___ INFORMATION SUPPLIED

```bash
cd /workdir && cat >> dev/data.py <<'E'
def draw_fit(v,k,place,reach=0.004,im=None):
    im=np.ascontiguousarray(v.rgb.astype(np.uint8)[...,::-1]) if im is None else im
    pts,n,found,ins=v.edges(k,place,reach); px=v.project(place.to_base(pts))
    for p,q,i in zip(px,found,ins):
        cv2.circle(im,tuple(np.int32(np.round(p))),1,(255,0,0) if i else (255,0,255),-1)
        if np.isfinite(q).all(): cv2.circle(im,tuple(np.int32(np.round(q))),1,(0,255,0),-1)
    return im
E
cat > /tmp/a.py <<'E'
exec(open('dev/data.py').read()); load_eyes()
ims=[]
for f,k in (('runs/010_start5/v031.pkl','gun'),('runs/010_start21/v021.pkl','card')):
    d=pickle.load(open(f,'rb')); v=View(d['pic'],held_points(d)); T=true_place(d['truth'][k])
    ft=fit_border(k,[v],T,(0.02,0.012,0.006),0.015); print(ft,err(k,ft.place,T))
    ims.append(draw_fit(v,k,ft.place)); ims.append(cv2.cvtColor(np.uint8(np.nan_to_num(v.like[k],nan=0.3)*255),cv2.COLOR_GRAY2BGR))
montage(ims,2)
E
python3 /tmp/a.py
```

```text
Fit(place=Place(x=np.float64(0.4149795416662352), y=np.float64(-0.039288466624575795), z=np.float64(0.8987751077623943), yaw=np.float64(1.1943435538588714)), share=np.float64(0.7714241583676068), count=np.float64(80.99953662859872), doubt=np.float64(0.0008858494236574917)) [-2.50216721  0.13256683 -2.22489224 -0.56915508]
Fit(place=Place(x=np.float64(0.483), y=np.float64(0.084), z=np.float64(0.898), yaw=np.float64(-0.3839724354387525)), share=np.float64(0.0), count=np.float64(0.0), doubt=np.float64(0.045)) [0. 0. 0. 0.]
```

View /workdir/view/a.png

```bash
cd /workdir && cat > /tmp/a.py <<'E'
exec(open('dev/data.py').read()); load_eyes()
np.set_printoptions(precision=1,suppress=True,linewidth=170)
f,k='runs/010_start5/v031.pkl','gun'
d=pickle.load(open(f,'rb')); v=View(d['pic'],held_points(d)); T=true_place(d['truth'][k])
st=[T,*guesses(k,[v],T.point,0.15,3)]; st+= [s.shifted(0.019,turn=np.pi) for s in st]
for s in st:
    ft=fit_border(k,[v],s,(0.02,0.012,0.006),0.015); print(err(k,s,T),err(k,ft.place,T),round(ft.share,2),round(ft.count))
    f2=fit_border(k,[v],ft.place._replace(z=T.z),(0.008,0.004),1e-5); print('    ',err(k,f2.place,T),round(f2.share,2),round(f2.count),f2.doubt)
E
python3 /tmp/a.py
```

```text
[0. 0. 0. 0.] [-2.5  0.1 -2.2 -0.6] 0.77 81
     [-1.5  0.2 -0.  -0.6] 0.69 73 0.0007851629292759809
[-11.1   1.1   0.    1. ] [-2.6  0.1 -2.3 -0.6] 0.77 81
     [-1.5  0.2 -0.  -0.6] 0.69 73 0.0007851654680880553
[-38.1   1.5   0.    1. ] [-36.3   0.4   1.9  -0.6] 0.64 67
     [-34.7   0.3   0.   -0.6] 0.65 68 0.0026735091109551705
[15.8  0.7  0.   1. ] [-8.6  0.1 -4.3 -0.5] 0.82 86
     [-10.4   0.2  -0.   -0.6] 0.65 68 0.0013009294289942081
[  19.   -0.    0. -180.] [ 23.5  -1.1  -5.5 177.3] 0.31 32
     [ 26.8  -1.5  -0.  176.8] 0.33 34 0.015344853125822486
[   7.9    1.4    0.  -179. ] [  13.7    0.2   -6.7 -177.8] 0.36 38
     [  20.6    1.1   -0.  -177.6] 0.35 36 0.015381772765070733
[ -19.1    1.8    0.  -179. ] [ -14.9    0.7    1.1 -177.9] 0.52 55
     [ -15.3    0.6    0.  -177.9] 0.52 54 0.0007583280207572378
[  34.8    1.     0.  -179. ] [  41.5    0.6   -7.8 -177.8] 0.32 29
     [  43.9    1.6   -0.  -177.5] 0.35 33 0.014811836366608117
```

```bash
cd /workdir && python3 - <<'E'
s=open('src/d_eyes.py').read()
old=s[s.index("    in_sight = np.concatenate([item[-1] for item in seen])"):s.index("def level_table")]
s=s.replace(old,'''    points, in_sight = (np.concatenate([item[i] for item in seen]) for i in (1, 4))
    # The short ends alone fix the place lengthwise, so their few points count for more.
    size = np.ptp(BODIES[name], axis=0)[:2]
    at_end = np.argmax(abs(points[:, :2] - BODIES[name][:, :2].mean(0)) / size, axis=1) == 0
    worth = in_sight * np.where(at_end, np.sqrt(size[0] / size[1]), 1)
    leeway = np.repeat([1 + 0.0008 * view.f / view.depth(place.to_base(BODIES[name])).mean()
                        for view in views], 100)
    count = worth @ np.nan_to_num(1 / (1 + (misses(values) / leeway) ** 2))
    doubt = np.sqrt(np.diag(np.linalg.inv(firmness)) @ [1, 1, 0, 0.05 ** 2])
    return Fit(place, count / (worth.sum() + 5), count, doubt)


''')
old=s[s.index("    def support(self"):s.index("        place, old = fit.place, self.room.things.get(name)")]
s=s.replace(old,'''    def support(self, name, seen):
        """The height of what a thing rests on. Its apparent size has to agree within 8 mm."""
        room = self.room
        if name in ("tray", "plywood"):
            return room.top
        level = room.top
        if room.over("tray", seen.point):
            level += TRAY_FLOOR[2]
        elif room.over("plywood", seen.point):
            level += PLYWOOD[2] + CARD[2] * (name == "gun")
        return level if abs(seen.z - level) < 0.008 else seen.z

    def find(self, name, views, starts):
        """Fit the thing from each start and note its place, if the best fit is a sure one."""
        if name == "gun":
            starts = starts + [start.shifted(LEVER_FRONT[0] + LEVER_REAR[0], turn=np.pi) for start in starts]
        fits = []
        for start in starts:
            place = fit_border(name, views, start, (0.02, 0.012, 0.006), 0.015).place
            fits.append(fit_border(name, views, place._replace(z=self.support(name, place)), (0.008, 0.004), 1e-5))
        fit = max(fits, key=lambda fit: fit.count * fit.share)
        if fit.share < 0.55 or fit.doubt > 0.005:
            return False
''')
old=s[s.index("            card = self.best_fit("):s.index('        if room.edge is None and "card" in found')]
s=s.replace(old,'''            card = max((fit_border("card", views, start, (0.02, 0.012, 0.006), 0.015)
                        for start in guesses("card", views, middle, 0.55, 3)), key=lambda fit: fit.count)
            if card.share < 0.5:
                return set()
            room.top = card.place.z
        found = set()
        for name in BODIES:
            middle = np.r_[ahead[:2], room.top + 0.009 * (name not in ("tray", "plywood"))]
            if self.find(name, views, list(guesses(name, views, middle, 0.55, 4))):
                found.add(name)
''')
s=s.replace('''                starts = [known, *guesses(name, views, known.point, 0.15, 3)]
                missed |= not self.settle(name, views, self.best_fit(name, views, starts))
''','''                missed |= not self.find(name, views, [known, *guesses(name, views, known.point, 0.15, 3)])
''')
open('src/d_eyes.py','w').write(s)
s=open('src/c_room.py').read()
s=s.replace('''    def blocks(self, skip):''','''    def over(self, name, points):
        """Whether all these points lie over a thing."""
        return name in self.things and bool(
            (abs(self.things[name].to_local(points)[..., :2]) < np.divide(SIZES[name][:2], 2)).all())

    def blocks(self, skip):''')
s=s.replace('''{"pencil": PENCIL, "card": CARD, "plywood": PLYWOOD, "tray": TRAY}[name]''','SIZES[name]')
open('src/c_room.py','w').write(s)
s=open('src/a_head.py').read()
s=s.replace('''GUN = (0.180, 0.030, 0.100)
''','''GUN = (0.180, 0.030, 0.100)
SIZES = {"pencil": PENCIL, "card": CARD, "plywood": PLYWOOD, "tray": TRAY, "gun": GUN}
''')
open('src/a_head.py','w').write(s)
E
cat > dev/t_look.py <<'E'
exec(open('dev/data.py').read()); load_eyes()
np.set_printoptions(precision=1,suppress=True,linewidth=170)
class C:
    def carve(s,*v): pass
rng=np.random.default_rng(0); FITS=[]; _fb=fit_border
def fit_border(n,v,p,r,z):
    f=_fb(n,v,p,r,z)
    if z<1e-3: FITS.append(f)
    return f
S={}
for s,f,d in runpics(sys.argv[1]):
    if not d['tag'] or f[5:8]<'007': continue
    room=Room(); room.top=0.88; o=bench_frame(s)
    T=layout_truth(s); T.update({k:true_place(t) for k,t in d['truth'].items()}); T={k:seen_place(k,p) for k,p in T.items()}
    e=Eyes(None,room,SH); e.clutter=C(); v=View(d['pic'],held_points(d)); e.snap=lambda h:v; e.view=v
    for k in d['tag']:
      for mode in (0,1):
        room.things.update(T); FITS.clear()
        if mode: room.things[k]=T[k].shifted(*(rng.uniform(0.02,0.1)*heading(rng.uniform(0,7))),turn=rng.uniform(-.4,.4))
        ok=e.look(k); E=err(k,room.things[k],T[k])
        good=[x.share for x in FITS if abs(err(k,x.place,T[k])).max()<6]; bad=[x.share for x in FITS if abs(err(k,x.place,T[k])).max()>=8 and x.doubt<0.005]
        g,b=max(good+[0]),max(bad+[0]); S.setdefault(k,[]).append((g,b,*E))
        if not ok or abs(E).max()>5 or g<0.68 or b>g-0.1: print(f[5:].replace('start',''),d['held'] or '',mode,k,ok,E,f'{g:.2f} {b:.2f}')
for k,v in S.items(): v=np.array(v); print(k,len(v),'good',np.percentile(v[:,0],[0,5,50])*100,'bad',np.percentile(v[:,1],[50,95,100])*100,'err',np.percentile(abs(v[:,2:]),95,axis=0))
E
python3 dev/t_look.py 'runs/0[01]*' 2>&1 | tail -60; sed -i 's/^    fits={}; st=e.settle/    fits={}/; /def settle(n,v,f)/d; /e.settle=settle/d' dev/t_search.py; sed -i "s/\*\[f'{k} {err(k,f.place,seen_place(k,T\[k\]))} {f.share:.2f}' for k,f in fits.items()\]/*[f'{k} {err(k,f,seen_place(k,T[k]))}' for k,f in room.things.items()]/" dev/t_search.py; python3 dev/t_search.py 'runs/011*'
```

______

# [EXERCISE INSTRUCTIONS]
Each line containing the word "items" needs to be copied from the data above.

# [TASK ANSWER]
    T=layout_truth(s); T.update({k:true_place(t) for k,t in d['truth'].items()}); T={k:seen_place(k,p) for k,p in T.items()}
for k,v in S.items(): v=np.array(v); print(k,len(v),'good',np.percentile(v[:,0],[0,5,50])*100,'bad',np.percentile(v[:,1],[50,95,100])*100,'err',np.percentile(abs(v[:,2:]),95,axis=0))
python3 dev/t_look.py 'runs/0[01]*' 2>&1 | tail -60; sed -i 's/^    fits={}; st=e.settle/    fits={}/; /def settle(n,v,f)/d; /e.settle=settle/d' dev/t_search.py; sed -i "s/\*\[f'{k} {err(k,f.place,seen_place(k,T\[k\]))} {f.share:.2f}' for k,f in fits.items()\]/*[f'{k} {err(k,f,seen_place(k,T[k]))}' for k,f in room.things.items()]/" dev/t_search.py; python3 dev/t_search.py 'runs/011*'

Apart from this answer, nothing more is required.